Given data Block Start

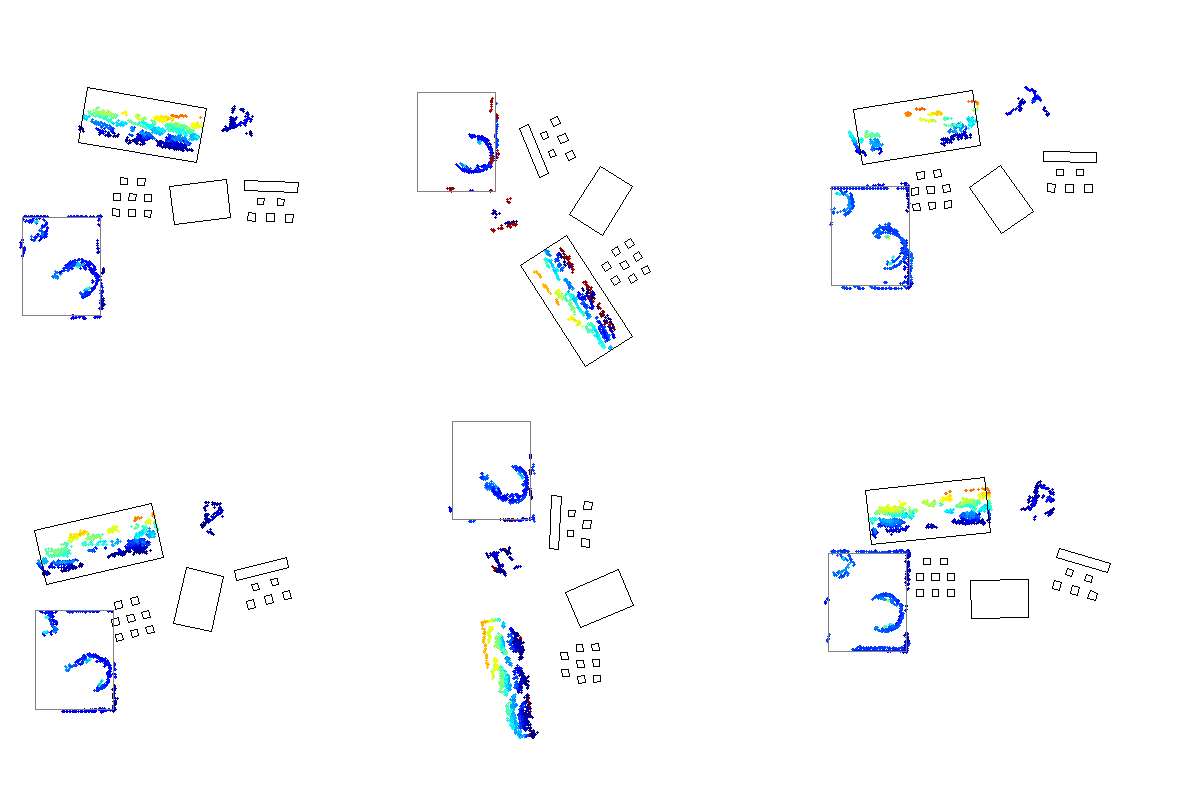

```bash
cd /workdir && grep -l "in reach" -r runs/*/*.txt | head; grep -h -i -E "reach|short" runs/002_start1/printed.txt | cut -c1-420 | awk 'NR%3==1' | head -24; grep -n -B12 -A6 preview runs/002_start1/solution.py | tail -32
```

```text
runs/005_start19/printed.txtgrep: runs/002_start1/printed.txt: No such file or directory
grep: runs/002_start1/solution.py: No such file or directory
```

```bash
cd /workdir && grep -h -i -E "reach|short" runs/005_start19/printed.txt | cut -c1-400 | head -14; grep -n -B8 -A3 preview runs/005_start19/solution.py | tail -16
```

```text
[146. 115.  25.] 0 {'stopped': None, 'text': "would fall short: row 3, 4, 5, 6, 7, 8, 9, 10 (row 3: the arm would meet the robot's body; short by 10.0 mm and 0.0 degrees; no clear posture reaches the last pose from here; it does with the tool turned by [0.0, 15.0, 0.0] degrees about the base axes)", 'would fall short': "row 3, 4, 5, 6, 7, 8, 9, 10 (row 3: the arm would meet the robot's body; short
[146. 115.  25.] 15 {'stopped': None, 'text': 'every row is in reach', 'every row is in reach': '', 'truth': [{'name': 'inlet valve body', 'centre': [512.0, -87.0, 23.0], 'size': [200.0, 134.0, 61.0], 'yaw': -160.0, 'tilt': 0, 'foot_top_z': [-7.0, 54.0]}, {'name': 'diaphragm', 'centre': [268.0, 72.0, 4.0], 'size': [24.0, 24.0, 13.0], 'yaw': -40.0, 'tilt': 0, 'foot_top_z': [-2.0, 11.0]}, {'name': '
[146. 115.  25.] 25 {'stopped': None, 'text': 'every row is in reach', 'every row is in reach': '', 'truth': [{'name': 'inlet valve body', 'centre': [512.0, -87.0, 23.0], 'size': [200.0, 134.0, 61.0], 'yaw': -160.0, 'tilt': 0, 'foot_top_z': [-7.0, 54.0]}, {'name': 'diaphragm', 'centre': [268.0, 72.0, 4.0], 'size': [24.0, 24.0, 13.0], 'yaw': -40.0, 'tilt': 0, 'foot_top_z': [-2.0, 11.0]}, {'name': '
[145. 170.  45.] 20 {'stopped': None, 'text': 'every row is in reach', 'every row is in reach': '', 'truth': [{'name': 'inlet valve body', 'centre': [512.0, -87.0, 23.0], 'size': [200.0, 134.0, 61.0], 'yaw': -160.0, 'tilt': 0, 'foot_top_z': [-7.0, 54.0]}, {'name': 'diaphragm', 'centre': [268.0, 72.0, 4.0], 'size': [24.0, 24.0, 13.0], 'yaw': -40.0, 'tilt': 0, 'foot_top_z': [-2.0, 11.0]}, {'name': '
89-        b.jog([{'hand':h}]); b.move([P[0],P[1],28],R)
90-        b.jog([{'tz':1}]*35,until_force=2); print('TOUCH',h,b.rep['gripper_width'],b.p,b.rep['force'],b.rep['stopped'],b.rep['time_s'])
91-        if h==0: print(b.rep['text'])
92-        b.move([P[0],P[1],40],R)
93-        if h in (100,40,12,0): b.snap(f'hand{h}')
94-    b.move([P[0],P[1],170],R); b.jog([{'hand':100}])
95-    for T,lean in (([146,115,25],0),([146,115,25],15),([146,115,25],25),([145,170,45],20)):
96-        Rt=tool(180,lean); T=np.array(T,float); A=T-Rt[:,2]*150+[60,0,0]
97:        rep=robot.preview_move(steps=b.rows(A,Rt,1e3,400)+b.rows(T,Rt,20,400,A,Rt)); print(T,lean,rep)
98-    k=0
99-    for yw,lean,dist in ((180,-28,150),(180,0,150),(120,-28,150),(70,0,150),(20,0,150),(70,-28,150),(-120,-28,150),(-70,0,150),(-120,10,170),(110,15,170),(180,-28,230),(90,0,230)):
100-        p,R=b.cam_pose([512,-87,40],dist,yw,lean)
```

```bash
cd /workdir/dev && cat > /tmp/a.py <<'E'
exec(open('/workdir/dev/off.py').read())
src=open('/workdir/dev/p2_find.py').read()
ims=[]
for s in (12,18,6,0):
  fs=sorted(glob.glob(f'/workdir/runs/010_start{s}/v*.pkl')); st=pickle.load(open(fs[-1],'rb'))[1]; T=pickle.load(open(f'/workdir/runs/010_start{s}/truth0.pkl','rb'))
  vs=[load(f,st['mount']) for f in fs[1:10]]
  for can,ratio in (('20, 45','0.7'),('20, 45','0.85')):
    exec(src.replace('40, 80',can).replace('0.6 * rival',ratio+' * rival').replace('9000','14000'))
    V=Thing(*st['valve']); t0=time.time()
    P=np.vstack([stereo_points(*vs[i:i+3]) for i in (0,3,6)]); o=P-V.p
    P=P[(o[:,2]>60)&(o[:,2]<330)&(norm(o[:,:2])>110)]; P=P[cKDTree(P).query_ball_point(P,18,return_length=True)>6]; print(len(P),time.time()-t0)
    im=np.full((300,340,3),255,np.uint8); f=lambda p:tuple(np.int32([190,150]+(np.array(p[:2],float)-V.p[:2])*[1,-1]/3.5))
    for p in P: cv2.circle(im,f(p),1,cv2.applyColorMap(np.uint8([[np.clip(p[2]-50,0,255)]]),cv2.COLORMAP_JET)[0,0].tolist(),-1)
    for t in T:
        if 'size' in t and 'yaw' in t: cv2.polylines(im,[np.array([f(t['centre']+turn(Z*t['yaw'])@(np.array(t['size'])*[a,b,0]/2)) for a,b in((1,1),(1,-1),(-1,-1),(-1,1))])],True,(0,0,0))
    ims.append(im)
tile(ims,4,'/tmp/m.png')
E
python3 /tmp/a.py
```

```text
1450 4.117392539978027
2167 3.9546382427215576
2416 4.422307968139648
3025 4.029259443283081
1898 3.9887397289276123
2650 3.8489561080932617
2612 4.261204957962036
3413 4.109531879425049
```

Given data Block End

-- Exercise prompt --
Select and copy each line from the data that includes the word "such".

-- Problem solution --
runs/005_start19/printed.txtgrep: runs/002_start1/printed.txt: No such file or directory
grep: runs/002_start1/solution.py: No such file or directory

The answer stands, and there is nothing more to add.